How might you introduce a new accounting employee to an unfamiliar financial system? First of all, you might want to warn them about any quirks in how the system shows signs.
There are two ways to display signs: Normal and Debit /Credit.
Currently I am working with a system that mixes both in the same report. I know! I know! You are asking how does that work? Answer – not well. A download of transactions into Excel looks like the five columns on the left below.
Revenue and expense are shown in one column with a positive number indicating the amount is “normal” for that transaction type, and balance sheet accounts are shown in separate debit and credit columns. Huh? To make this report even remotely usable I have to do the conversion to the right.
This transaction report probably is the result of a the vendor’s fundamental lack of understanding of its users’ needs.

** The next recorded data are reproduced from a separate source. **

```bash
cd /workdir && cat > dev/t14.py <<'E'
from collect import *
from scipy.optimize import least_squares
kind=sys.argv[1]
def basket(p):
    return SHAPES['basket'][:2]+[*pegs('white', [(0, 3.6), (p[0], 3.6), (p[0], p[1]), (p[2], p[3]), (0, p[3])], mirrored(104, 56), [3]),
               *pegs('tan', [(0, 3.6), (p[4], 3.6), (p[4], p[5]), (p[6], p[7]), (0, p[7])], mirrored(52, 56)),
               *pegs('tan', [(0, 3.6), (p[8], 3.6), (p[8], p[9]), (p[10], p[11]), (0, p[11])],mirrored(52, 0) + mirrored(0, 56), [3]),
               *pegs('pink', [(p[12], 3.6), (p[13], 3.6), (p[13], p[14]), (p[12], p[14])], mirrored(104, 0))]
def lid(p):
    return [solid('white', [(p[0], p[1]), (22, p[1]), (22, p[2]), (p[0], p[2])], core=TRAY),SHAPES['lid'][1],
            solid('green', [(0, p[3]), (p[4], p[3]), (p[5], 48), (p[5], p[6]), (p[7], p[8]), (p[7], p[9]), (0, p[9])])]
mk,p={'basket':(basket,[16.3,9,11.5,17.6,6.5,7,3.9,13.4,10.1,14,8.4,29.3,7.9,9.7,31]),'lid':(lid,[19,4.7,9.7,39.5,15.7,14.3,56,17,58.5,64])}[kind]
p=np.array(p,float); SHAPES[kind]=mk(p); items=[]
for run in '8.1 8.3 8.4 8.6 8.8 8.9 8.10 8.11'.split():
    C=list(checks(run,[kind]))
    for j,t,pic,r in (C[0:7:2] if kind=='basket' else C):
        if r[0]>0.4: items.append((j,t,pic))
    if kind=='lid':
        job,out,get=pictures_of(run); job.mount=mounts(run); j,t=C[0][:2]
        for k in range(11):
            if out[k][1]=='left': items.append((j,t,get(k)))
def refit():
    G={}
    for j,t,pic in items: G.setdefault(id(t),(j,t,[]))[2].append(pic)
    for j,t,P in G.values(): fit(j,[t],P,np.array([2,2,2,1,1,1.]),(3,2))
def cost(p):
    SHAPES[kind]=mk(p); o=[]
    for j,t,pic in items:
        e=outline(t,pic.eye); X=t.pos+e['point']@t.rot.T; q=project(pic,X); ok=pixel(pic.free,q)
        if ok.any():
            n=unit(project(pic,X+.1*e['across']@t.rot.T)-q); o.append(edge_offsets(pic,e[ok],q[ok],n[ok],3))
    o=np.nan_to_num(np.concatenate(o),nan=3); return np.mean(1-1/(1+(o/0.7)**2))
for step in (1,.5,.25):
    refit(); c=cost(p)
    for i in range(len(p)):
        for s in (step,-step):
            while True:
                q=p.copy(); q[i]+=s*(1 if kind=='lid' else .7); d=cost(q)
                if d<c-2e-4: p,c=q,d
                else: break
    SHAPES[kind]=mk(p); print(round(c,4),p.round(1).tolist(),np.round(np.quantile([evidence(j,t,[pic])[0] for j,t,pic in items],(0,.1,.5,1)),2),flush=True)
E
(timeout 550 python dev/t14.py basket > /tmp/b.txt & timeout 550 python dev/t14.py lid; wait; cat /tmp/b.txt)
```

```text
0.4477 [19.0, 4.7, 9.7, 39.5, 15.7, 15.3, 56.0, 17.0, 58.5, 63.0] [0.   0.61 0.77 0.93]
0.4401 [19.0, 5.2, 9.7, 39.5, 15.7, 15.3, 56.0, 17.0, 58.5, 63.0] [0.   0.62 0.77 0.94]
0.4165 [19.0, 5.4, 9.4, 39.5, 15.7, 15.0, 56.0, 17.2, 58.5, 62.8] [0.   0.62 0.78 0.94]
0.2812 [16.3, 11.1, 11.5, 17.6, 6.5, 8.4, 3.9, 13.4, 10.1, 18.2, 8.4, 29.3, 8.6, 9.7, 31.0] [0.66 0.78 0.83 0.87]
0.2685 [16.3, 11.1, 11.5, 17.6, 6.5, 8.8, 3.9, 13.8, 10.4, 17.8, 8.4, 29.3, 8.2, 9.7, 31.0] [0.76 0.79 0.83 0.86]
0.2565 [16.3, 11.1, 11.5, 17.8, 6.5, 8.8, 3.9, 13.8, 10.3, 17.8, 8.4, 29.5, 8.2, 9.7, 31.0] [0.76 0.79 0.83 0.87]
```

So, if you develop financial system solutions, I’d like to know that each of your accounts is not one customer but a constellation of customers, each with wildly different needs.
Non-accountant users require particular data entry screens and reports that make their experience with the system intuitive and simple. They most certainly don’t want to see anything that asks them to enter or understand debits and credits. Know these needs and deliver appropriate solutions.
Most of the time accountants are going to want to see transactions displayed and reported as debits and credits. Accountants would additionally like to select a version of a non-accountant “user friendly” screen to display as debits and credits. What, you say, interfaces that perform identical functions delivered in two different formats? Yes.
So, am I actually advocating for a mixed system? Sort of. Input and output conventions are probably most effective when they are user dependent. For this reason it would be helpful if screens and reports actually indicated how signs are being displayed.
However you address this, here’s my admonition: never mix both types in the same screen or report.
If something has outlived its usefulness, or you discover it never really worked in the first place (e.g. the report shown above), let it go, no matter how much time, energy and money you invested in developing it.
Now that’s a rule with a pretty wide application to life in general, I’d say.